Avital Ronell is a professor of philosophy at the European Graduate School

Avital Ronell is a professor of philosophy at the European Graduate School in Saas-Fee, Switzerland, where she teaches an Intensive Summer Seminar.

 

Avital Ronell was born in Prague. Her parents were Israeli diplomats who returned to Israel before going to New York. Ronell studied at the Hermeneutics Institute in Berlin with Jacob Taubes, ultimately earned her doctorate at Princeton University, and then worked with Jacques Derrida and Hélène Cixous in Paris. She was professor of comparative literature and theory at the University of California at Berkeley for several years before eventually returning to New York, where she currently is chair of the Department of Germanic Languages and Literature and teaches German and comparative literature and theory—in addition to her yearly Fall semester seminar with Derrida—and where she continues to churn out a breathtaking range of deconstructive rereadings of everything from technology, the Gulf War, and AIDS, to opera, addiction, and stupidity.

Avital Ronell's oeuvre is informed and facilitated by a wide range of (post) philosophers—including, for example, Derrida, Nietzsche, Heidegger, Levinas, Blanchot, Lacoue-Labarthe, and Nancy—but when it comes down to it, as Eduardo Cadava observes, "Ronell's work remains absolutely different." From her first book, Dictations, through her latest one, Stupidity, Ronell calls the established questions into question, zooming in on whatever "withdraws from immediate promises of transparency or meaning" and/or tracking what she calls the "rhetorical unconscious of a text" ("Confessions" 249). A hybrid of high theory and street talk, Ronell's texts are remarkable both for what they say and for the extraordinary way in which they say it.
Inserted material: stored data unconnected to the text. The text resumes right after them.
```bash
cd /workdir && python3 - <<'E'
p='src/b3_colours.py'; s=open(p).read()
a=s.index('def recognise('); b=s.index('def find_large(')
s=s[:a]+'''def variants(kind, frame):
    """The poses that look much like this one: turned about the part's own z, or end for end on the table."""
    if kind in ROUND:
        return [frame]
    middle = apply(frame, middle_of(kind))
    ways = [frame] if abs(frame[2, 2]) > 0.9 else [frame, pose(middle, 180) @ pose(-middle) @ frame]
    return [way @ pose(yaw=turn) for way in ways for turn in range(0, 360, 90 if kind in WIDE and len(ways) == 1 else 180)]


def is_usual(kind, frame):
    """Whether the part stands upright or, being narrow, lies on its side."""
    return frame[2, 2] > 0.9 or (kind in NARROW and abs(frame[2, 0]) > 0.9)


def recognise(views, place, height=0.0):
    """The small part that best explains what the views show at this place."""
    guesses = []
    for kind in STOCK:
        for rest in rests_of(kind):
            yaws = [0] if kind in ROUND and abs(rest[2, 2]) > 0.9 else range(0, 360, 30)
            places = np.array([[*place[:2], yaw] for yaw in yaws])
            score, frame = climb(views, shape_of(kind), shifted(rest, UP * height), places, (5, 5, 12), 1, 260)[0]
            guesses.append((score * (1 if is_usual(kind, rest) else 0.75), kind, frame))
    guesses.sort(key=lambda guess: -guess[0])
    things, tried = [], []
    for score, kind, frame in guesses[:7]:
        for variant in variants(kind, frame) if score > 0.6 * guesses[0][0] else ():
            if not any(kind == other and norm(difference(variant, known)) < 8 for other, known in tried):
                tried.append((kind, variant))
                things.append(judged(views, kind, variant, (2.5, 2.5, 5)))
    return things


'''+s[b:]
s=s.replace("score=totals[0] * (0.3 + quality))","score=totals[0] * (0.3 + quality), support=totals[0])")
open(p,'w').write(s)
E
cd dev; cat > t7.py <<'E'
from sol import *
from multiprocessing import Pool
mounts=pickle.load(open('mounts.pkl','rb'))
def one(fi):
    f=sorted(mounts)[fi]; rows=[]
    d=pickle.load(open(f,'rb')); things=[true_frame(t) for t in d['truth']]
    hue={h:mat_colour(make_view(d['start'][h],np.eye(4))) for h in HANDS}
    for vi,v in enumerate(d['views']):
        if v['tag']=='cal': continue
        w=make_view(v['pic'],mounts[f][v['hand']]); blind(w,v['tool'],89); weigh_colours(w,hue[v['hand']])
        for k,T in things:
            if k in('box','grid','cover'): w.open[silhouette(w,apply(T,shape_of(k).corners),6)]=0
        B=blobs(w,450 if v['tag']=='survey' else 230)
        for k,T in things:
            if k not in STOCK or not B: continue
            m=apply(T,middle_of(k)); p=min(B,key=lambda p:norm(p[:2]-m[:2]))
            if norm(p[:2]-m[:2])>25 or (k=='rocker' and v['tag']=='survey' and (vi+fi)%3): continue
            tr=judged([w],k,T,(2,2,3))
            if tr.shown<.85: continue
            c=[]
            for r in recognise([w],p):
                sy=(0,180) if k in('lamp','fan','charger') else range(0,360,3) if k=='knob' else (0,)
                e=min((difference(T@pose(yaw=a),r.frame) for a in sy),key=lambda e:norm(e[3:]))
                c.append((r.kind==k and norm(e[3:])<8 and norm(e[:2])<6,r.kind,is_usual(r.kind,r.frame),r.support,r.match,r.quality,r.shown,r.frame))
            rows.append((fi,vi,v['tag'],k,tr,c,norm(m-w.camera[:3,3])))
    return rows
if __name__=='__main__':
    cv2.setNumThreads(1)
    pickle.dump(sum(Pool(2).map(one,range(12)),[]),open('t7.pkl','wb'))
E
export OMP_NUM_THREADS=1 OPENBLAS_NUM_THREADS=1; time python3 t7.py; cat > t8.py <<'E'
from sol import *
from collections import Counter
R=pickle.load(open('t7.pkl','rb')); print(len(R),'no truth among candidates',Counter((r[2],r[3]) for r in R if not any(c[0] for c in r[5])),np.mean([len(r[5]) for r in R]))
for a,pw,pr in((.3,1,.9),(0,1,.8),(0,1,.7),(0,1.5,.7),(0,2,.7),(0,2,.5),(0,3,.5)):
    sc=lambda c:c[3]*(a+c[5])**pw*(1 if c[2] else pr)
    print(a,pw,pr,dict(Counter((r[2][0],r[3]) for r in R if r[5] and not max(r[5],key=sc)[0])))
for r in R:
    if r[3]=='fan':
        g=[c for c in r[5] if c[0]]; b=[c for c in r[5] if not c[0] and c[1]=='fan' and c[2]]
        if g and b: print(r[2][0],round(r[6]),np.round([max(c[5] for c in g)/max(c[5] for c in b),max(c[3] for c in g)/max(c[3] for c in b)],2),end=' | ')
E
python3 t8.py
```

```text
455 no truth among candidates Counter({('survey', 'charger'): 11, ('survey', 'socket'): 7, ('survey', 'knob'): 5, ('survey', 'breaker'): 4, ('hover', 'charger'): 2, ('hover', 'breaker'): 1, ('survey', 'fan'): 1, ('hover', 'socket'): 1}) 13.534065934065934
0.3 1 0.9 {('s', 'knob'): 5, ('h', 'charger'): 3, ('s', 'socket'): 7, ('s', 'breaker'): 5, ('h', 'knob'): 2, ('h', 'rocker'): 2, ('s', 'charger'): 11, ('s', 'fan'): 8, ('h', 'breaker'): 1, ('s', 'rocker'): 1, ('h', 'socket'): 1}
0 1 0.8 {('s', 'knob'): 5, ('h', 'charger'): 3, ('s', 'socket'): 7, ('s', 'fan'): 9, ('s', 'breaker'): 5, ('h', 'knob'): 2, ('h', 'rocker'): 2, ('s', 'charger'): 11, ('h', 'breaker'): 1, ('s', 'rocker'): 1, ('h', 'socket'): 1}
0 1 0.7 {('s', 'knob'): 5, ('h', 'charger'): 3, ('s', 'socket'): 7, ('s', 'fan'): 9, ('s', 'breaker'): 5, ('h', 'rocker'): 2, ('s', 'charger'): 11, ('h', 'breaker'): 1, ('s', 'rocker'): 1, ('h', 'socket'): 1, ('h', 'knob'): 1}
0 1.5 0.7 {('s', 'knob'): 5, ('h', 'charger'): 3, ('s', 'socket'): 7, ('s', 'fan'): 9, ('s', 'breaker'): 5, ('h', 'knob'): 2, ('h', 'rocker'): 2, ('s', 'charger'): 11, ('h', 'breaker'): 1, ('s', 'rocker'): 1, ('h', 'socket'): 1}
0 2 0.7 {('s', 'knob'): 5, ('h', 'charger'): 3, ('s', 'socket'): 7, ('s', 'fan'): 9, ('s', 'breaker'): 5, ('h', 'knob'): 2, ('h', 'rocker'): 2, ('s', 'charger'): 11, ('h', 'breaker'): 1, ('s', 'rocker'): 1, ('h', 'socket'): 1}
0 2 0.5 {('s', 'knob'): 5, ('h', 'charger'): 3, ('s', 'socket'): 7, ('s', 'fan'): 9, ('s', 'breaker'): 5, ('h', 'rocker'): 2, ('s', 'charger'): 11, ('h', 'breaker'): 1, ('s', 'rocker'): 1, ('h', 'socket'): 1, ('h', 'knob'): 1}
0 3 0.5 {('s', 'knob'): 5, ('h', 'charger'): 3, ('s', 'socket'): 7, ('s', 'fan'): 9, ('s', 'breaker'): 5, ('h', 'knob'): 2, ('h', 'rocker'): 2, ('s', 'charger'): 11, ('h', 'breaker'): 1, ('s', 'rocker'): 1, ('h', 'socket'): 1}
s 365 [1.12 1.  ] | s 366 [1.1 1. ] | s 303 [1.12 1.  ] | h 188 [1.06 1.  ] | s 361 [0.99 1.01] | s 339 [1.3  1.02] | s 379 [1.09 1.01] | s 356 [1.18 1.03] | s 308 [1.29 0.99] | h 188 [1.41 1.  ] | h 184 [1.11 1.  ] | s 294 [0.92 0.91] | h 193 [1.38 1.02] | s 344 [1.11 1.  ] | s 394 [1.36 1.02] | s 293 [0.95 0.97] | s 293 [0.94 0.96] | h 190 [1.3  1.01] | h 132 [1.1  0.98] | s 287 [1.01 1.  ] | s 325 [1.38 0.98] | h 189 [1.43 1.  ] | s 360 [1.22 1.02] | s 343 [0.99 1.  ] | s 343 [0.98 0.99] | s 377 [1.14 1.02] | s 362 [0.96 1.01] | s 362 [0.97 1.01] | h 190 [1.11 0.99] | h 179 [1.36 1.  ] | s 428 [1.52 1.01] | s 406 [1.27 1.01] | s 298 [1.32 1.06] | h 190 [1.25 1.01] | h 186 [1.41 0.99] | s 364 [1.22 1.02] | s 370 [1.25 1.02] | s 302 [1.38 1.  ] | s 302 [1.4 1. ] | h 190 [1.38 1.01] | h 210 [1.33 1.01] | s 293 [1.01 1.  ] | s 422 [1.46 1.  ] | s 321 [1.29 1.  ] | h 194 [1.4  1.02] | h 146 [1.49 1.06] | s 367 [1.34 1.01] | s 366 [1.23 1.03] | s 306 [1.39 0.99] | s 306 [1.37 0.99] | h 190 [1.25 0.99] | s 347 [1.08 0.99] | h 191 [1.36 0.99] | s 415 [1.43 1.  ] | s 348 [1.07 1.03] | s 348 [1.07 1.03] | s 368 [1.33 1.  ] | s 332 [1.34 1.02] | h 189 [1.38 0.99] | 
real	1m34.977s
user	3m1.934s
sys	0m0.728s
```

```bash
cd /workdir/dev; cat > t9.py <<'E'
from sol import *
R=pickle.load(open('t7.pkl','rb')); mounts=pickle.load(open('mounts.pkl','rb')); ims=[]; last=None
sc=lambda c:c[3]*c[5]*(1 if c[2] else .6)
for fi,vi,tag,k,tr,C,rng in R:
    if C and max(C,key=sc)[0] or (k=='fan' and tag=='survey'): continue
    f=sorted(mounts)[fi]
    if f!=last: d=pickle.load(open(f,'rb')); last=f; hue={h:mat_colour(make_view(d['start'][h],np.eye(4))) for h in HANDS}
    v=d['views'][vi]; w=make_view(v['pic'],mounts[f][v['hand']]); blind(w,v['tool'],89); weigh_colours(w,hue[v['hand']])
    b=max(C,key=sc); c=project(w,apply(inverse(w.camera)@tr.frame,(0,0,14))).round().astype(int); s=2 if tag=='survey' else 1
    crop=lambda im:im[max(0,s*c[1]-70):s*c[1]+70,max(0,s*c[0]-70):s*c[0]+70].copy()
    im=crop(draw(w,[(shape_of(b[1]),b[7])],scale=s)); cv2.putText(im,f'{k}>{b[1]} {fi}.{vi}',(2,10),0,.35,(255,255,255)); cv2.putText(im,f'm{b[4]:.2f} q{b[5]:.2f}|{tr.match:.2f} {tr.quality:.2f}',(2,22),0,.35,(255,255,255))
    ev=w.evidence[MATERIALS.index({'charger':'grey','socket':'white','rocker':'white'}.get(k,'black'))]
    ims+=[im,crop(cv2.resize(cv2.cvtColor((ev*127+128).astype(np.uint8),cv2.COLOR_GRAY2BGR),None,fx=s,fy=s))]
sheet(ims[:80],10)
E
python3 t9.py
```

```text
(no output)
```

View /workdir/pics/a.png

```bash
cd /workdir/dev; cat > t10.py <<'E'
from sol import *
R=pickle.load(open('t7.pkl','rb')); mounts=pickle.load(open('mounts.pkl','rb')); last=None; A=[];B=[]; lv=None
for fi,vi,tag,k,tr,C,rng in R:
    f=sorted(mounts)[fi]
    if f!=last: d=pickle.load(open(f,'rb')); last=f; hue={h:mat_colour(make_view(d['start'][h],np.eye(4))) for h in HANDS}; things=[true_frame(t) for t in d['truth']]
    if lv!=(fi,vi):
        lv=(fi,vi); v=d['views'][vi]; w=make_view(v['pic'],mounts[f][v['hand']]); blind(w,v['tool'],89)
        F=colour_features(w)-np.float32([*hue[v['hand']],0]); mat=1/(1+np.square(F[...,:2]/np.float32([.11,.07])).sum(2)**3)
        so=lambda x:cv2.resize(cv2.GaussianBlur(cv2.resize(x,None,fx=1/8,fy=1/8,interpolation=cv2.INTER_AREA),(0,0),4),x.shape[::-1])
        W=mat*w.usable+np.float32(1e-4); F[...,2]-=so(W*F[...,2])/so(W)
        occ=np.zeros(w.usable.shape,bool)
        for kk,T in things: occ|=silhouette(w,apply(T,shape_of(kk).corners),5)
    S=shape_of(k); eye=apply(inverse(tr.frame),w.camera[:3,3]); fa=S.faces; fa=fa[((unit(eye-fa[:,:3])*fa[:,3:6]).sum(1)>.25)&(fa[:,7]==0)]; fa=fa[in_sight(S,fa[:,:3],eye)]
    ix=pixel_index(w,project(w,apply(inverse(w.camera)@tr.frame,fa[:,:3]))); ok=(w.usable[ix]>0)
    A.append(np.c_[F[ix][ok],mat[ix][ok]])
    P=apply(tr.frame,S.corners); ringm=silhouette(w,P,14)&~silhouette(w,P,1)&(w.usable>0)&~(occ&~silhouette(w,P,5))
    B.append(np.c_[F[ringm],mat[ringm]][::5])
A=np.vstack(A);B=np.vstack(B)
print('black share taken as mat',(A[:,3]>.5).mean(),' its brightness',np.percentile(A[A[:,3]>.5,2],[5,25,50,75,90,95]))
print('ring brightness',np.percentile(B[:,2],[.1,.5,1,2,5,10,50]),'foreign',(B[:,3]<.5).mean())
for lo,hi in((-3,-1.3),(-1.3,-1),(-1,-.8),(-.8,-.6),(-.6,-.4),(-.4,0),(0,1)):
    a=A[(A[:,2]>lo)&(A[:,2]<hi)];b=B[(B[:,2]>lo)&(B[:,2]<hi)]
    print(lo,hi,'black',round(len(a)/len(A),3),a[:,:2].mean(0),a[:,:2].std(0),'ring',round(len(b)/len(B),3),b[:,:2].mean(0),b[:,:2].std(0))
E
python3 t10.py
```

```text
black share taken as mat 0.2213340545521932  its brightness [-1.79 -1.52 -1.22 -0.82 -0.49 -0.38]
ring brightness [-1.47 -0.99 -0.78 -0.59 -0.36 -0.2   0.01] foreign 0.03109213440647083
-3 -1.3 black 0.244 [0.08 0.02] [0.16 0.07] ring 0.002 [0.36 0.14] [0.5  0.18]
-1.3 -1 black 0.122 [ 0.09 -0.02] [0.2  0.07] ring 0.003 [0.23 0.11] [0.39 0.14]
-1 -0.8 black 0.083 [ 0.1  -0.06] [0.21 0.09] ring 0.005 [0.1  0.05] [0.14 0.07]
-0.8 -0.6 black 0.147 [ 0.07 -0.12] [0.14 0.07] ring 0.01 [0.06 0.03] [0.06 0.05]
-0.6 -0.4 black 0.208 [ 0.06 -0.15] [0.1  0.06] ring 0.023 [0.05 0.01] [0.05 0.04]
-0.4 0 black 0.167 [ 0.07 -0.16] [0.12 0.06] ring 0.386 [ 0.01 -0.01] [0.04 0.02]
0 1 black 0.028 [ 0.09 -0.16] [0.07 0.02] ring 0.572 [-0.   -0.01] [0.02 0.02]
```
In her first book, Dictations, Ronell tells us that she "has never entertained any illusions concerning the objective nature of scholarship, no matter how tedious or dusty it can appear to be." Each of her works goes after a seemingly recognizable and knowable signifier (Goethe, the telephone, the drug addict, the television, the test, the greeting, stupidity, etc.) but then tracks it so closely that it quickly becomes unrecognizable, exceeding its object-status, overflowing itself as a concept. Explicitly breaking with scholarly tradition, a tradition that values mastery and certitude, Ronell engages her “object” of study at the level of its finitude, of its radical singularity. In Stupidity, for example, Ronell begins with the concept of stupidity, tracking it through poets and novelists and philosophers and literary/critical theorists, and pre-schoolers—but the closer she gets to it, each time, the more it exceeds itself as a concept. The closer she brings us to it, the more unknowable it appears.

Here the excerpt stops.